Result: “Pride goes before destruction, and a haughty spirit before a fall” (Proverbs 16:18). True story: I know a preacher whose pride started kicking in as he was changing the marquee sign for his church. Aware that cars were driving by, he just knew the drivers were admiring his clever work. Finished with the sign, he pivoted to walk back to the church when he tripped and fell on his face. The freshly finished sign said, “Be humble, lest ye stumble.”

The movie The Irishman, starring Robert De Niro, is about the making of a mob hit man. Based on true events, it follows the spiral of Frank Sheeran: his early years as a truck driver, his rise in the Bufalino crime family, his decade in a prison, and his elderly years in a nursing home, from where he narrates the story.
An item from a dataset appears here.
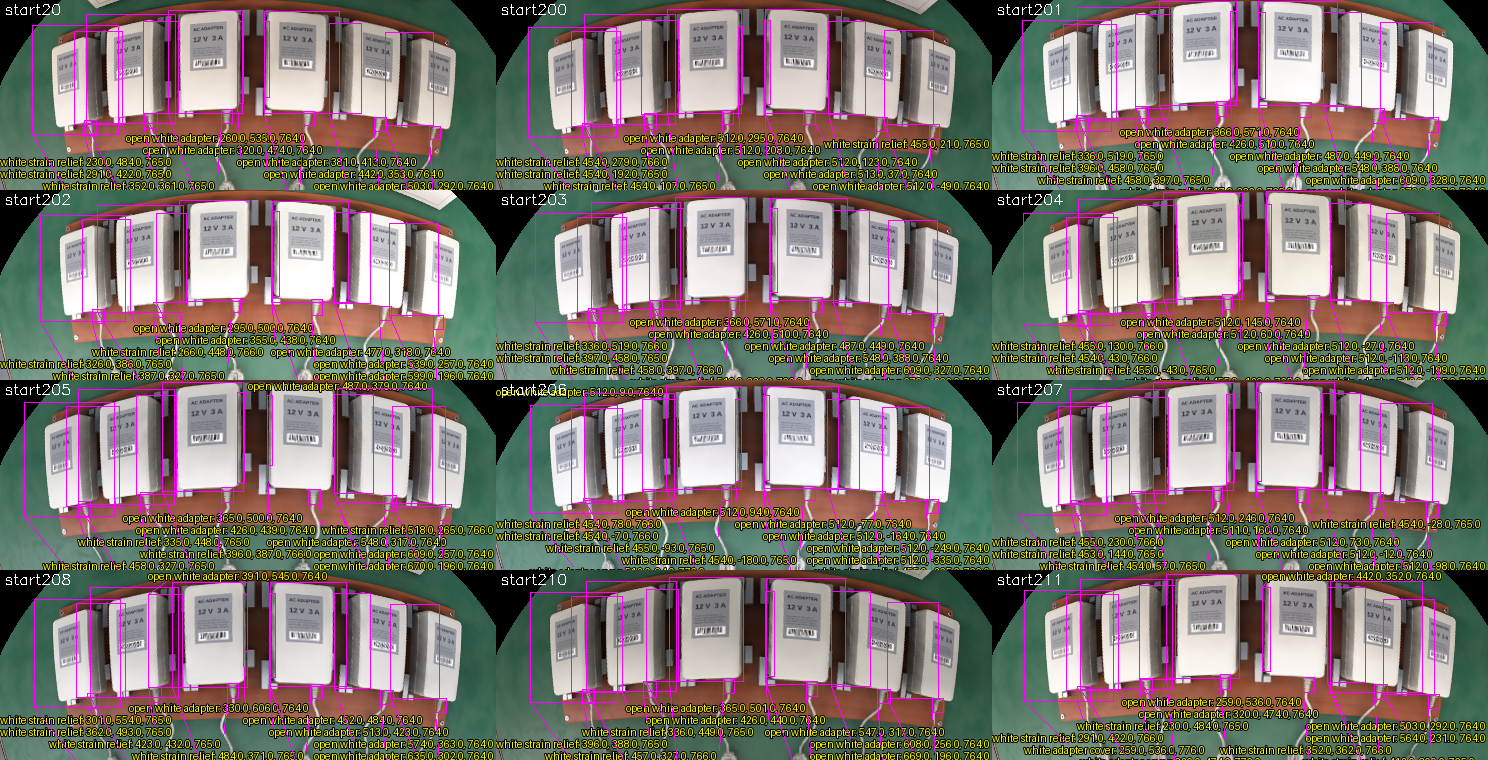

The Irishman didn’t feel like three and a half hours. It was well-written and well-acted. But although it didn’t need to be cut any shorter, it also didn’t need to be a full three and a half hours in order for us to already know how it would end, if we knew he would live as long as he did. Estranged from his daughter? No surprise there. Lonely and paranoid? We saw that coming. Regretful over betraying and murdering a friend? Surprise, surprise.

If I could summarize the Bible’s many spoiler alerts, I would say, “Sin is boring.”

You tell me the sin, and the Bible can tell you how the movie ends. For something that is supposed to be exciting, sin is remarkably predictable and boring.

You want to shake things up in the new year? Try trusting and following Jesus.